Collard greens are known as sukuma in Swahilli and are one of the most common vegetables in East Africa.

Which state produces the most collard greens? ›

The southern states are primarily responsible for the bulk of production of collard greens in the United States. In fact, South Carolina chose collard greens as its state vegetable and Georgia is the second top producing state for collard greens.

What is Ethiopian injera made of? ›

"Injera" is an Amharic term for Ethiopian bread similar to pan cake, made usually from teff. Injera is thin, prepared from teff flour, water and starter (a fluid collected from previously fermented mix) after successive fermentations [1].

What is Ethiopian food made of? ›

Indigenous to Ethiopia, grains such as sorghum, millet, teff, and wheat grow well in the temperate climate and are used in many Ethiopian dishes.
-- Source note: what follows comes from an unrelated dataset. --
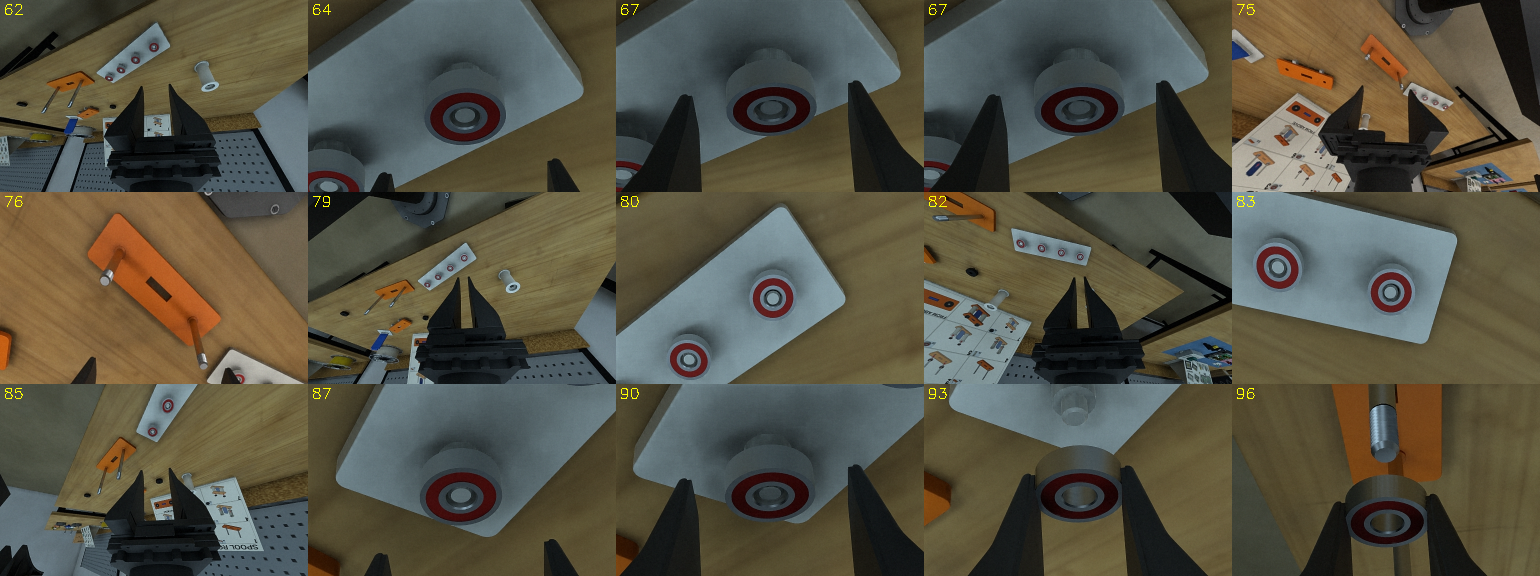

Ethiopian cuisine today is a blend of introduced spices and food items coupled with indigenous grains and proteins.

What is the ingredient of Ethiopian food? ›

Traditional ingredients

Berbere, a combination of powdered chili pepper and other spices (cardamom, fenugreek, coriander, cloves, ginger, nutmeg, cumin and allspice) is an important ingredient used to add flavor to many varied dishes like chicken stews and baked fish dishes.

What is Ethiopian Shiro made of? ›

An essential part of Eritrean and Ethiopian cuisine, its primary ingredient is powdered chickpeas or broad bean meal and often prepared with the addition of minced onions, garlic and, depending upon regional variation, ground ginger or chopped tomatoes and chili-peppers.